Свет в моей спальне изменился. В дальнем углу - окно, выходящее в сад. Я никогда не обращала на него достаточно внимания, поскольку его всегда закрывала растительность. Но ветви деревьев сейчас сдвинуты в сторону. Впервые с тех пор, как я здесь живу, я могу смотреть сквозь окно. И любой человек, находящийся в саду может смотреть в мою комнату.
Я поворачиваюсь, чтобы взять покрывало и только тогда замечаю коробку, лежащую на моей кровати подобно подарку. Иногда папа покупает книги мне и раскладывает их среди подушек, но это больше, чем книга. Это тяжелая коробка, деревянное покрытие которой лакированное и глянцевое. Внутри маленькая маска.
У меня перехватывает дыхание. Пальцами я провожу по имени, выгравированному на поверхности. ФИНН. Отец, должно быть, изготовил ее после смерти Финна.
Маска мертвого мальчика.
Возможно, она будет немного велика Генри. Это причина, по которой бедные не всегда покупают маски для своих детей. Те их перерастают.
Я должна отдать эту маску Уиллу. Срочно. Я вижу, как Финн слег от инфекции. Я знаю, как быстро это может наступить. Я аккуратно кладу маску обратно в коробку, достаю кожаный ранец из шкафа и кладу коробку внутрь.

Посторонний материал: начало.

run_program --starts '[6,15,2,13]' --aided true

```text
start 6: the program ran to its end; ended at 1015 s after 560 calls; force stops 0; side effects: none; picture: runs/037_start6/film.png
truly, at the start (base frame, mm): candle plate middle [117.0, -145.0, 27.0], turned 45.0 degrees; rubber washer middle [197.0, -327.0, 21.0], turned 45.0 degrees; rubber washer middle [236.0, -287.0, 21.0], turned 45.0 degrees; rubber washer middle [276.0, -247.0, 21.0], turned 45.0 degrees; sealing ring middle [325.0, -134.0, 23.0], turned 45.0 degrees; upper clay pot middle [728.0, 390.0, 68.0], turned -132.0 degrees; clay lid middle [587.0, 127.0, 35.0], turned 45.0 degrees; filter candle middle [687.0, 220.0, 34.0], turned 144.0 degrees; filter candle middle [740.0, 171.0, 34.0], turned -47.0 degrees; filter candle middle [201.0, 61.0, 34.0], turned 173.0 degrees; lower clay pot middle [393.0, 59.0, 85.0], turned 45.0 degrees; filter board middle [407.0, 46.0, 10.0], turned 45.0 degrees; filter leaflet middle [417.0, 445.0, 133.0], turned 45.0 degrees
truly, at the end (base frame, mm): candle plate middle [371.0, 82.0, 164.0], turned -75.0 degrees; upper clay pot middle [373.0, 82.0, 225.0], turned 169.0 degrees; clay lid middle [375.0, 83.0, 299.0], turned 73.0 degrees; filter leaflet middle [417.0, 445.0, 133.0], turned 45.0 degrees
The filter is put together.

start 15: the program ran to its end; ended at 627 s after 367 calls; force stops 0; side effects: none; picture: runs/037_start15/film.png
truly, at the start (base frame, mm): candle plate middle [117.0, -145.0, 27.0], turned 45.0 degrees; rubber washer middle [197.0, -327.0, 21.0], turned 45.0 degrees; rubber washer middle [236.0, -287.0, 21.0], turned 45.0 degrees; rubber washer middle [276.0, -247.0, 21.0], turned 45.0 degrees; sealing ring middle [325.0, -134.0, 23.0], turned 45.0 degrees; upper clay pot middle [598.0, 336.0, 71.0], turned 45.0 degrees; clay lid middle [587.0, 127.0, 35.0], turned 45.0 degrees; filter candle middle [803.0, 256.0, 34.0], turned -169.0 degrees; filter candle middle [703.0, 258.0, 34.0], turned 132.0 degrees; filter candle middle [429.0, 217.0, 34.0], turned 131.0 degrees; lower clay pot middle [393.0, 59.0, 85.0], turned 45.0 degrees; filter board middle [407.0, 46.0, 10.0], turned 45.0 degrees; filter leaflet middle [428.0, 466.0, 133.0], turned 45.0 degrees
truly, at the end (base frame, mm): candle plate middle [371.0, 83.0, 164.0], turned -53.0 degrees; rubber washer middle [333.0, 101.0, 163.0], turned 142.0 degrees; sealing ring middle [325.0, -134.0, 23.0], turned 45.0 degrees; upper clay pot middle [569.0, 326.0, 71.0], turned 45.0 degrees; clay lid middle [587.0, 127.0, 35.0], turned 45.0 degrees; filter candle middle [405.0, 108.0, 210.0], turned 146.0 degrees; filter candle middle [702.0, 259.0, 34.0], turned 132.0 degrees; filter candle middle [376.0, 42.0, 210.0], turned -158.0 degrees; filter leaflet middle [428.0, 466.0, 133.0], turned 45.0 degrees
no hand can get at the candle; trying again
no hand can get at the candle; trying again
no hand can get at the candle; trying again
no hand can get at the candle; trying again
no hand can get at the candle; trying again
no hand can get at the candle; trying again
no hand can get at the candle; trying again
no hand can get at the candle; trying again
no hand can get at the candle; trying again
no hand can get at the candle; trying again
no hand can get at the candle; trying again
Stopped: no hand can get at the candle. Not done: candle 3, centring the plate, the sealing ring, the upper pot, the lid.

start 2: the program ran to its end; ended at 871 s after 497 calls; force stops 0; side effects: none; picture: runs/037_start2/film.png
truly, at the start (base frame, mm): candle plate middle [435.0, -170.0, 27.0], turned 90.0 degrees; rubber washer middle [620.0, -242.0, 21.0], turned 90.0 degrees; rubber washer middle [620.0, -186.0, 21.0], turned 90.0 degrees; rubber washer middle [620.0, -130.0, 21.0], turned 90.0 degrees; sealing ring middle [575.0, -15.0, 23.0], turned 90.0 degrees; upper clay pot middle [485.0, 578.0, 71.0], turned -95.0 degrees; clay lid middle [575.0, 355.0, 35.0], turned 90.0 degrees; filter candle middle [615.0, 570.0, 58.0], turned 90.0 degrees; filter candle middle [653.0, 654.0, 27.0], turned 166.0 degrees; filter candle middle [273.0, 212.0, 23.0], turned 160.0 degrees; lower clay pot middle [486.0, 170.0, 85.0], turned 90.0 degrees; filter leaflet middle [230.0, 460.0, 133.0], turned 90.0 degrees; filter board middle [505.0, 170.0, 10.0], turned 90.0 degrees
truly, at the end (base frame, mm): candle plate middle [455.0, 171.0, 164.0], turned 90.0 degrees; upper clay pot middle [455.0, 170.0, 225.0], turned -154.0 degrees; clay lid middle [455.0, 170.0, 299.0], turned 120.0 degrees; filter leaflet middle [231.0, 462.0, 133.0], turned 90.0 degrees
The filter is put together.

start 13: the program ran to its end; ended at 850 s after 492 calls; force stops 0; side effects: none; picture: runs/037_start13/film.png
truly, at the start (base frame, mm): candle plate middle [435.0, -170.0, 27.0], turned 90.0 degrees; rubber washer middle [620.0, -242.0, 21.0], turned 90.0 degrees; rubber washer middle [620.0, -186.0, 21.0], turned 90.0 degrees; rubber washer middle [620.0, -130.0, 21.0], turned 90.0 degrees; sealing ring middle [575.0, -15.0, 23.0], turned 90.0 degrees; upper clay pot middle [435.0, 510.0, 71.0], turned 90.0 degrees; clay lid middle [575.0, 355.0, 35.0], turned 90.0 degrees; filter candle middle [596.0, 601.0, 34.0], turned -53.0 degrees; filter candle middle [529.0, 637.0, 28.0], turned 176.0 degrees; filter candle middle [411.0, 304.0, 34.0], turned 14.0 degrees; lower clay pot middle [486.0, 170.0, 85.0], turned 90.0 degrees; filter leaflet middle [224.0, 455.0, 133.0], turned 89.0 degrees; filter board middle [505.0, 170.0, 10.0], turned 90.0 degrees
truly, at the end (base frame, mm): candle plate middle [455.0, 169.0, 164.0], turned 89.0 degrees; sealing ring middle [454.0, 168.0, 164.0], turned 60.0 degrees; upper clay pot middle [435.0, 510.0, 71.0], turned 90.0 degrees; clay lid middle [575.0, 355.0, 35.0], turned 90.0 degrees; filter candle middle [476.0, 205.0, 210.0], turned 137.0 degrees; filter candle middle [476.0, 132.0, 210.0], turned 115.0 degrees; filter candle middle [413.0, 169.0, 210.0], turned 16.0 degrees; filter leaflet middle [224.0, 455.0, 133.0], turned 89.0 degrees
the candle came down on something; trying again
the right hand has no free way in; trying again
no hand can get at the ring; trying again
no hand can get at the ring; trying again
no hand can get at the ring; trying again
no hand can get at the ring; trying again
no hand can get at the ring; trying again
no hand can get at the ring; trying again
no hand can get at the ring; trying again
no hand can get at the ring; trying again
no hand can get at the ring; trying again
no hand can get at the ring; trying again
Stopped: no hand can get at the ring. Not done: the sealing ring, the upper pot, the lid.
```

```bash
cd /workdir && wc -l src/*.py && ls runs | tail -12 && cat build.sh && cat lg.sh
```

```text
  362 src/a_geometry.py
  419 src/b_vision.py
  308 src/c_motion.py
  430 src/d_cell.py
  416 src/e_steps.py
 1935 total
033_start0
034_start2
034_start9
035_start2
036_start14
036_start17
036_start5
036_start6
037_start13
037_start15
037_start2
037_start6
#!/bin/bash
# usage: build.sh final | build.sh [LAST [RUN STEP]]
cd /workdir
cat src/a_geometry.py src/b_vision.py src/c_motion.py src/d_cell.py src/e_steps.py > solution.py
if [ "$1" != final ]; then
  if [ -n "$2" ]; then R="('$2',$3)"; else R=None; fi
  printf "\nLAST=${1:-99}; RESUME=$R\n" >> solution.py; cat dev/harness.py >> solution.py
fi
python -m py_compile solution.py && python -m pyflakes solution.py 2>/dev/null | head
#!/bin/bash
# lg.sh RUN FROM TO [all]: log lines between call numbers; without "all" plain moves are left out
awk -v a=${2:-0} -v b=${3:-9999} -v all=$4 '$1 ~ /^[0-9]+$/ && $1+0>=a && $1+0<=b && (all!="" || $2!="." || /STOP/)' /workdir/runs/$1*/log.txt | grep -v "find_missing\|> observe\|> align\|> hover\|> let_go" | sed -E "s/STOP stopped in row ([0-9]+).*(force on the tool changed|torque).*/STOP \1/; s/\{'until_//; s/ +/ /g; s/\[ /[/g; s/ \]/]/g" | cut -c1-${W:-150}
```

Я снимаю платье, отбрасывая его на пол, и надеваю любимое, бархатно-черное, уместно изодранное, с юбкой, которая едва достигает колен и легко зашнурованным корсетом. Платье удобное и родное, но не согревает. Я надеваю длинное и прозрачное пальто, через которое видны ноги, и кладу дневник отца в карман.